The Anniversary of Roe v. Wade and The Conversion of St. Paul

This article was originally published in the Parish Bulletin on Jan. 20, 2013

I am very pleased about how everything is going with our stewardship renewal. Thank you for your participation, as you have considered what portion of your time, talent, and treasure you intend to give to God. Your recording these intentions on your commitment card means a great deal!

Monday is Martin Luther King, Jr. Day. That is a day off for schools, and an important holiday that we should not allow to pass unnoticed. Besides honoring a man who has become the symbol of our nation’s move to protect people’s civil rights, the third Monday in January can remind us to examine our consciences and see whether at some level we have formed judgments about people based on their racial background. If we realize we have, let’s try to remember that God loves them as much as he loves us.

I hope you will help me spread the word that this Tuesday, January 22 will be the 40th anniversary of the Supreme Court’s twin decisions Roe v. Wade and Doe v. Bolton that legalized abortion. The National Right to Life Committee reports that from 1973 through the end of 2011, there were 54,559,615 abortions in the United States – those are exact figures through 2008, as obtained by the Alan Guttmacher Institute, which surveys abortionists directly, and estimated figures for the years 2009-2011. Currently there are about 1,212,000 abortions each year (down from a high of 1,608,000 in 1990).  Since it is 2013, we must have surpassed 55 million Americans who were never born. At least 25 million of those aborted babies would be adults now, loving God, caring for families, making discoveries in every field of study, and yes, working and participating in our economy and paying into the Social Security system.

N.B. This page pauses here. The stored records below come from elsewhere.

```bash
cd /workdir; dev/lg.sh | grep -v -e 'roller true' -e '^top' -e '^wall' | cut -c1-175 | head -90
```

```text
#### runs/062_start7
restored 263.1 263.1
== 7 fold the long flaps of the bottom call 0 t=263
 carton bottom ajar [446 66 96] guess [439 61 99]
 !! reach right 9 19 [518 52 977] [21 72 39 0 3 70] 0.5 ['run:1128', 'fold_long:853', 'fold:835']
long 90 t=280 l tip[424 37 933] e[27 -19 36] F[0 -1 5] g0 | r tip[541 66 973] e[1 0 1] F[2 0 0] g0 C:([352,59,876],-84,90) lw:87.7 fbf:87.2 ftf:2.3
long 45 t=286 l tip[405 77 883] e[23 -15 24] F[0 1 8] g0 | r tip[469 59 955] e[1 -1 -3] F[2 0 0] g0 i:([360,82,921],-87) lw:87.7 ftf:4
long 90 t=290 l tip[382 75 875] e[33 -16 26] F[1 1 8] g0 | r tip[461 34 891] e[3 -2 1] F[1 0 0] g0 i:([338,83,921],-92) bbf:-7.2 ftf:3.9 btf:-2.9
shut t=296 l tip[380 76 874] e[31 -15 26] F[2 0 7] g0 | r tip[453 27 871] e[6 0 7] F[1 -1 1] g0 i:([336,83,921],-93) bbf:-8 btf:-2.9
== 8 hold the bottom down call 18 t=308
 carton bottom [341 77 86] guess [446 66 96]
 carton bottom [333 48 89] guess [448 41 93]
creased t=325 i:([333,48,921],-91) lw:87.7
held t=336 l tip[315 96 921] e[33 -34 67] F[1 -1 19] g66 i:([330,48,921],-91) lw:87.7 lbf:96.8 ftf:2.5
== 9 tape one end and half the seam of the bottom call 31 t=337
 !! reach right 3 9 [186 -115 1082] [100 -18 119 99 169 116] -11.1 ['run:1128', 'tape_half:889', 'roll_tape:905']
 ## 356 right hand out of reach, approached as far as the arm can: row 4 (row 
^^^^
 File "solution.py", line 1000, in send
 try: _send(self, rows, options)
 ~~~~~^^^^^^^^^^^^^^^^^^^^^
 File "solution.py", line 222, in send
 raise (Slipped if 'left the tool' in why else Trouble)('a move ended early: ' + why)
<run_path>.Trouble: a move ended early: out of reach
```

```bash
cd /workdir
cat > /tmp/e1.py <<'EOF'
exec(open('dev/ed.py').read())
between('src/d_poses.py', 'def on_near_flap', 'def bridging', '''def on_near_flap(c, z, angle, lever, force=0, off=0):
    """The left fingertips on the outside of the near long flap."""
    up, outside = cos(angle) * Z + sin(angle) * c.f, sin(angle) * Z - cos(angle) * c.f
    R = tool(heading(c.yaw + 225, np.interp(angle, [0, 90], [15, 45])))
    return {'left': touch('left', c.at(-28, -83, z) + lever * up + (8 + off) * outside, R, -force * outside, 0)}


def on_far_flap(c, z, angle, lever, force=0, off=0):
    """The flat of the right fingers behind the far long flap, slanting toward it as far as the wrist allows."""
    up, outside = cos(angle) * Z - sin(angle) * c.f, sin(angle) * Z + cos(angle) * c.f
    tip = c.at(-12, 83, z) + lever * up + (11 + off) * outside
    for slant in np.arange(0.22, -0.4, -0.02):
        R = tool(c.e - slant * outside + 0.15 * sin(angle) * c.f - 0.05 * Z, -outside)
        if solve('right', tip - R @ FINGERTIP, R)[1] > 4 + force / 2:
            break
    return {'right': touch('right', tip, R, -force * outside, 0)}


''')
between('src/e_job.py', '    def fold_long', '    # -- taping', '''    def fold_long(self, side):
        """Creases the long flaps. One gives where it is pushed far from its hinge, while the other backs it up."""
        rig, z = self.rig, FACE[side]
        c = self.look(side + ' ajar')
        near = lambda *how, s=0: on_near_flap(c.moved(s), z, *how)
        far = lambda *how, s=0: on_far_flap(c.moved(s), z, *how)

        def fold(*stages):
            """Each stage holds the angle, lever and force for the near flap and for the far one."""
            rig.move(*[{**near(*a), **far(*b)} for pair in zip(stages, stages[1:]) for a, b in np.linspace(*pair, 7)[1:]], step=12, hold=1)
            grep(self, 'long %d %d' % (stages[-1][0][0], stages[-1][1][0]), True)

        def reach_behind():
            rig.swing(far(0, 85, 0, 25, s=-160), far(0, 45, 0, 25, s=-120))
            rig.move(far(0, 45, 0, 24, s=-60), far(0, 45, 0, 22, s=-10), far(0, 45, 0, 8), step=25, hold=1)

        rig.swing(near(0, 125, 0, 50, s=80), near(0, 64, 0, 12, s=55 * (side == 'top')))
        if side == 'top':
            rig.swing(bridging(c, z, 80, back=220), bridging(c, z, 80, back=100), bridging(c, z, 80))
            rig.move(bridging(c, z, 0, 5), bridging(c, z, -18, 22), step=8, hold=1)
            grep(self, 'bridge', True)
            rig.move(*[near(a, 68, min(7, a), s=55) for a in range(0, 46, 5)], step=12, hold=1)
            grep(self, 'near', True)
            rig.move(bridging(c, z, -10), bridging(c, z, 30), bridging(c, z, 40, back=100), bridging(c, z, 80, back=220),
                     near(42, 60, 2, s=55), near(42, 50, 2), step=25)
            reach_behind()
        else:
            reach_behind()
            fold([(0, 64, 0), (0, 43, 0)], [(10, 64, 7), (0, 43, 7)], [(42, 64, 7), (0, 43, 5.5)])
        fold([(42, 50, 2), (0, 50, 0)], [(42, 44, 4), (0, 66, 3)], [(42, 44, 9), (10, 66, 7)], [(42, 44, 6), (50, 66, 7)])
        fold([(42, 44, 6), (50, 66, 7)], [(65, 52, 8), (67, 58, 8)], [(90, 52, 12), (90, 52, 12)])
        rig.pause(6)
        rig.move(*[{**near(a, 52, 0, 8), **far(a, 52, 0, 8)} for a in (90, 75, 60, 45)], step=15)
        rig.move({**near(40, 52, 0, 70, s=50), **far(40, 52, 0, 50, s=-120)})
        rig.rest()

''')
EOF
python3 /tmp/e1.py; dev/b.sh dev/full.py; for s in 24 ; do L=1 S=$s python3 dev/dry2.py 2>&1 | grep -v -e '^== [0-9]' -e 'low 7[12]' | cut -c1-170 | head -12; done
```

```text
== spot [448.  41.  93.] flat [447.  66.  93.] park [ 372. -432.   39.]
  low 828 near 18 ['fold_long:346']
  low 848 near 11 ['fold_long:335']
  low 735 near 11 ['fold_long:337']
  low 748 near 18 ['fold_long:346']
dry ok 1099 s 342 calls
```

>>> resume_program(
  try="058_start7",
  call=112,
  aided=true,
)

According to the National Right to Life Committee (see this portion of its website:, in 1967 Colorado became the first state to legalize abortion in the case of permanent mental or physical disability of either the child or mother or in cases of rape or incest. Similar laws were soon passed in California, Oregon, and North Carolina. In 1970, New York began to allow abortion on demand, and Alaska, Hawaii, and Washington soon followed. At the end of 1972 those four states allowed abortion on demand, while 15 allowed abortions with some restrictions, and 31 allowed abortions only to save the life of the mother. So if the Supreme Court reversed itself next week, it seems we would revert to an array of different laws. Abortion was legal in some places before January 22, 1973, and it will continue to be legal when the Supreme Court eventually reverses itself, which it one day must do. So our work must be to change people’s minds. We have to pray and work to convince people that abortion is wrong and should be illegal, as other immoral activities such as theft and assault are illegal. Then when the ability to make laws limiting abortion is restored to the states, we will have to work to make abortion illegal here. For now, let us pray that people will open their hearts and come to respect the dignity of every human life. And let us also pray for anyone who has had an abortion or encouraged someone else to have one. They must know that God loves them and will certainly forgive them and heal them if they turn back to him.

In our country, all Catholics are urged by our bishops to observe “a particular day of penance for violations of the dignity of the human person committed through acts of abortion, and of prayer for the full restoration of the legal guarantee of the right to life.” If you are able to go to Mass that morning in the Historic Church at 9:00, you can hear the prayers that have been composed for January 22. Even though I will not be in town, I will be celebrating Mass in union with those of you who will be in our Historic Church. After Mass here, the Prayer Service for Life with Bishop Lee Piché will begin at 10:30 in the Cathedral of St. Paul. It will be followed by the Minnesota Citizens Concerned for Life (MCCL) rally outside the State Capitol.

Friday, January 25 is the feast of the Conversion of St. Paul. The week before the feast day of Paul’s conversion is the Week of Prayer for Christian Unity. Within Christianity there are three groups: the Catholic Church, the Orthodox Churches, and the ecclesial communities that have their origin in the Protestant Reformation. Human sinfulness is what would lead even those who are united in baptism to separate from each other. The separation of Orthodox, Catholic, and Protestant Christians from each other happened over many, many years, but the seeds of the break were sown by the time of Paul himself. Toward the end of the first millennium, Christians began to drift away from one another because of differences between East and West based on language (Greek or Latin) and culture. By the year 1054 these differences had intensified into a formal break called the Great Schism.  In the 16th century, another very serious break occurred within the Western Church, in Europe, due in large part to the seriously sinful behavior of many people in the Church. That break has been multiplied many thousands of times over with the splintering of the Protestant communities into smaller and smaller groups.

The process leading toward the healing of the scandalous divisions in Christ’s Church is known as the ecumenical movement. True ecumenism (that’s pronounced eh-KYOO-min-ism) requires that Christians come face to face with our differences. And it requires prayer that the Holy Spirit will allow all Christians to experience real conversion, so that we will recognize what already unites us and move toward perfect unity.